B. Plessy – Le Bulletin des lettres


Pour Louise


Le Monde arrive-t-il à Lyon’ Les Lyonnais lisent-ils Le Monde? Est-il sûr qu’ils aillent jusqu’aux pages culturelles’ S’ils l’avaient fait le vendredi 12 mai, alors la municipalité aurait désigné une commission d’historiens et d’experts pour en appeler, le cardinal-archevêque aurait fait sonner le bourdon de Saint-Jean, l’Académie de Lyon aurait siégé sans désemparer pour trouver une idée, la Société des écrivains lyonnais aurait envahi la place Bellecour pour pousser des hauts cris, des bouquets anonymes auraient jonché les trottoirs des rues Confort et Bellecordière. Car ce jour-là, 12 mai 2006, un de nos plus éminents Immortels, Marc Fumaroli, a éteint une étoile de première grandeur dans le ciel lyonnais en déclarant, sur quatre colonnes et avec une étrange jubilation, que Louise Labé n’était qu’«une géniale imposture».

Les rues de Lyon sont restées tranquilles. Rien d’étonnant pour le commun. Mais l’étonnant n’est-il pas que les esprits avertis, parfaits connaisseurs et gardiens de la tradition lyonnaise, n’aient pas davantage réagi? Indifférence? Non, mais longue habitude. Rien de nouveau dans le ciel lyonnais. À quoi bon l’indignation’ Il y a quarante ans exactement (17 mai 1966), Henri Hours donnait une conférence en séance solennelle de l’Académie siégeant à l’Hôtel-de-Ville: Louise Labé ou la simplicité. Archiviste excédé par les demandes sans fin des «chercheurs», observateur ironique des «critiques» de tous pays se marchant sur les pieds dans un espace si restreint, il voyait venir les choses: «Certains même, poussés par l’impatience et réveillant de vieux soupçons déjà émis au XVIe siècle, risquent un pied imprudent sur la pente glissante du doute: après tout, cette Louise Labé, est-il bien sûr qu’elle soit l’auteur de ses vers’ Ne serait-ce pas Olivier de Magny ou quelque autre joyeux compère de sa bande?» Quarante ans plus tard, Mireille Huchon a dévalé le toboggan avec entrain, établissant dans une démonstration, que Marc Fumaroli juge «irréfutable et réjouissante», que Louise Labé n’est qu’«une créature de papier», inventée de toutes pièces par un groupe de poètes réuni autour de Maurice Scève, et mettant en cause, semble-t-il, son existence historique.
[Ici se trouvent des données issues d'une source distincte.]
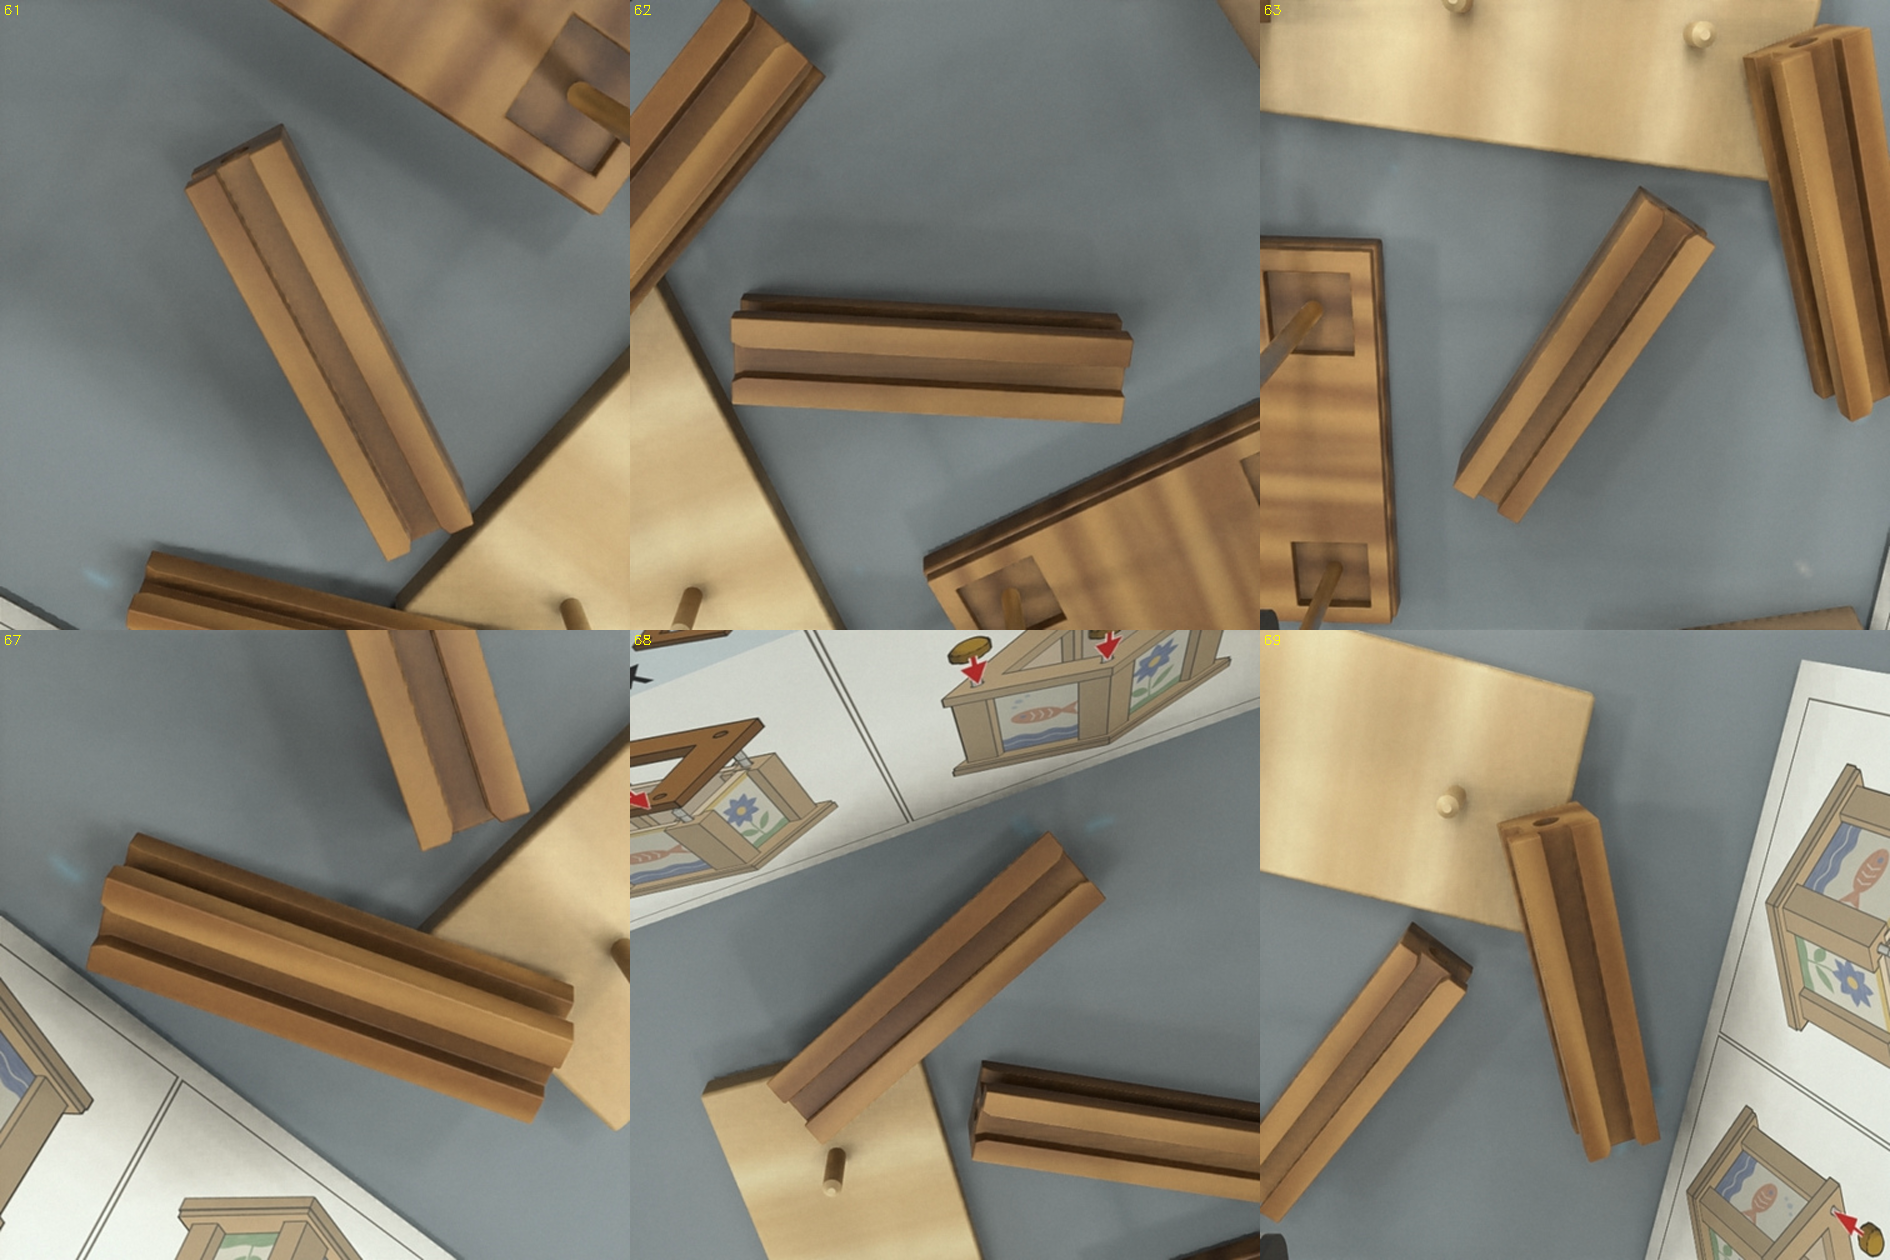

Je vois un peu ce qui a dû se passer. Il y a deux ou trois ans, l’œuvre de Louise Labé a été inscrite au programme de l’agrégation de lettres. Grand honneur, mais en l’occurrence honneur fatal. L’émulation saisit alors les spécialistes. L’œuvre est revisitée: «approches» renouvelées, «problématiques» reposées, voire «lectures» iconoclastes, avec l’espoir de s’illustrer dans la critique d’attribution, dont le cas d’école reste celui de Frédéric Deloffre démontrant, dans les années 60, à l’encontre de toute la tradition, que les fameuses lettres prétendument écrites par une religieuse abandonnée dans son couvent portugais par son amant français n’étaient qu’un exercice de plume de Guilleragues. Et si Mireille Huchon venait de renouveler l’exploit’

Il n’y a certes pas de quoi rire. Mireille Huchon n’est pas la première venue: elle fait autorité sur le XVIe siècle. J’imagine qu’elle n’avance pas sa thèse à la légère: 448 pages chez Droz. Et Marc Fumaroli doit avoir ses raisons pour s’engager à sa suite avec une telle vigueur, estimant que «les exégètes et les biographes» qui l’ont précédée n’ont plus qu’à «rentrer sous terre». Quoi! Françoise Joukovsky, François Rigolot, Madeleine Lazard (je ne cite que les plus récents et que j’ai lus), ridicules et incompétents à ce point’ Et les historiens d’entre Saône et Rhône? Et les archivistes, qui disposent de 6 à 8 pièces incontestables, dont le testament de Louise? Et Henri Hours, qui, au terme de sa conférence, trace, avec sa rigueur habituelle, le portrait tout en nuances de la femme très simplement réelle que fut Louise Labé en son temps’ – Il ne s’agit pas ici de prendre position. Au reste, je n’ai pas la pièce à conviction sous la main. Je l’attends et il sera toujours temps d’y revenir.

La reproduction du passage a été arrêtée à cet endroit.